The holiday is steeped in tradition that dates back thousands of years.  There are many myths and superstitions surrounding the Chinese New Year.  The traditions vary among the 23 provinces in China and various countries throughout the world. 

Chinese Zodiac

The Chinese calendar attaches different animals from the zodiac to each lunar year in a cycle of 12 years. This year is the year of the Rooster. If you were born in 1921, 1933, 1945, 1957, 1969, 1981, 1993, 2005, you might be a rooster. If you were born in January or February, you will need to check when the New Year was celebrated that year to see if you belong to the outgoing or incoming zodiac sign. Roosters are the tenth sign of the zodiac and are seen as confident, honest and hardworking. They also enjoy being around people but can be seen as attention seekers.

I have always thought if you were born in the year of the zodiac sign being celebrated, this was your lucky year.  Just the opposite is true.  According to Chinese tradition, it denotes you have an unlucky year. If you are a Rooster, might want to check out this website for some suggestions on how to improve your luck.

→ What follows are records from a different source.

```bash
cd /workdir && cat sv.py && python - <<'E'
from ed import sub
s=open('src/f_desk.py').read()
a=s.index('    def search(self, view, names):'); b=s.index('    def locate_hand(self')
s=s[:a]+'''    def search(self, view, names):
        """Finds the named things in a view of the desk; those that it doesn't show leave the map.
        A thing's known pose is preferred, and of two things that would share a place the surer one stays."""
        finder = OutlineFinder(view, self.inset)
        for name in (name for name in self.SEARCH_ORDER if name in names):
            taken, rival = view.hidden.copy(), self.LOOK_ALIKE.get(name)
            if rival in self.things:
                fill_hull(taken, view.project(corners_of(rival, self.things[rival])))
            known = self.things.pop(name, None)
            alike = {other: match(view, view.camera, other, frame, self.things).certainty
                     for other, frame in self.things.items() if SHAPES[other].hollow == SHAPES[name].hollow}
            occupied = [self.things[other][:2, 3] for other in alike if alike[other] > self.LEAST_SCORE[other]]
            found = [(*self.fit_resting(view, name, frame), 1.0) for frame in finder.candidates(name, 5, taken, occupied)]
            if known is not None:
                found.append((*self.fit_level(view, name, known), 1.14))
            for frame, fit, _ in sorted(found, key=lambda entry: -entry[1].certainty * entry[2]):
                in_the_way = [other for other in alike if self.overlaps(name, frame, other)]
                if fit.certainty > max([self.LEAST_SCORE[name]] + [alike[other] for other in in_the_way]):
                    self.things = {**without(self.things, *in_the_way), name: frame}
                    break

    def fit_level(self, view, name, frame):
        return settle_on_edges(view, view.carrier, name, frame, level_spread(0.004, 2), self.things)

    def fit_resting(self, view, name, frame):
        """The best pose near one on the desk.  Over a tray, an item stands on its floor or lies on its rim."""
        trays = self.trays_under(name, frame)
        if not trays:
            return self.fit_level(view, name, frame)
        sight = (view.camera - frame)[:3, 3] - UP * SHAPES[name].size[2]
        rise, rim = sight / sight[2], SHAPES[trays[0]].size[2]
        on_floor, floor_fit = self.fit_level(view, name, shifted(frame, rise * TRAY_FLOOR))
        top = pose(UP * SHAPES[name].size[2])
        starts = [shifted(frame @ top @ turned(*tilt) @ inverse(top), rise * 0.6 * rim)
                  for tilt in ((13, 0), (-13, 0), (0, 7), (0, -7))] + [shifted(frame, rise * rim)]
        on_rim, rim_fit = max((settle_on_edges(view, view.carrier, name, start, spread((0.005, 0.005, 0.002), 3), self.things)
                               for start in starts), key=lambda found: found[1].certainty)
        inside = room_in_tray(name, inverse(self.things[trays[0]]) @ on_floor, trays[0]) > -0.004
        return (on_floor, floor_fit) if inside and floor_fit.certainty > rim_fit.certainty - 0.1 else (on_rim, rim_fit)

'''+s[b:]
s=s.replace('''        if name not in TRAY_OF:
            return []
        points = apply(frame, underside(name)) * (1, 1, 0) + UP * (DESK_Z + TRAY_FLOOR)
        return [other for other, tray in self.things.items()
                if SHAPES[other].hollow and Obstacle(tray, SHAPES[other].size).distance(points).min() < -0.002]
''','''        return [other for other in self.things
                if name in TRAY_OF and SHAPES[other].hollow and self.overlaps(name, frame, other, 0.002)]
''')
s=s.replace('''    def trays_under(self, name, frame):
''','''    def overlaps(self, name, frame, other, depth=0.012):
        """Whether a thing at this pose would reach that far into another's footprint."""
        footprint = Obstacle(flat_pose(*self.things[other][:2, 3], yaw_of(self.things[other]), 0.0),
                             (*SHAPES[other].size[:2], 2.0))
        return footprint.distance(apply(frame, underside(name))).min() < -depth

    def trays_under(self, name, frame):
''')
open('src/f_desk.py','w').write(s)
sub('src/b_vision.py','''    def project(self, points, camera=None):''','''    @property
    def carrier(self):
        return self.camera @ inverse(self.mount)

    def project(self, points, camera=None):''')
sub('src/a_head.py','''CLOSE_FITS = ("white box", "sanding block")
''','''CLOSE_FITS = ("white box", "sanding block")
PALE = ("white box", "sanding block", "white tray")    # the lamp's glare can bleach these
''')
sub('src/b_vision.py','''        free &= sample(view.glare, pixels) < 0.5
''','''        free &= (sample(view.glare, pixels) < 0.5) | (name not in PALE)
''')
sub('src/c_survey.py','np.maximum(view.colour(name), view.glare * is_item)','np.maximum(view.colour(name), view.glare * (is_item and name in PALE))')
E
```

https://medium.com/@RM_Abi_/the-year-of-the-rooster-are-you-feeling-clucky-7a6308b8c1e7#.77ymro7fr

How the Holiday is Celebrated

From January 20 – 26, 2017 

Everyone is doing a thorough cleaning of their home, washing away the old. They are busy shopping for decorations, food, and new clothes.

January 27, 2017 New Year’s Eve

Decorations are hung (mostly red for good luck).

Families gather for reunion dinner while watching the festivities on television.  Children are given money in red envelopes to bring them luck.

At midnight the traditional New Year’s Bell is rung driving away bad luck and bringing good fortune.  Firework displays and lighting firecrackers close out the New Year’s Eve celebration.

January 28, 2017 New Year’s Day

Everyone puts on their new red clothes and head out to make sacrifices to their ancestors and watch lion and dragon dances.

January 29, 2017

Married daughters visit their parents home.

January 30 – February 3, 2017

Visit relatives and friends.

February 4, 2017

Most people will return to work.

February 11, 2017

The Lantern Festivals will bring the New Year’s Celebration to an end. Chinese lanterns are lit and set afloat in the air, or on the sea, rivers, or lakes.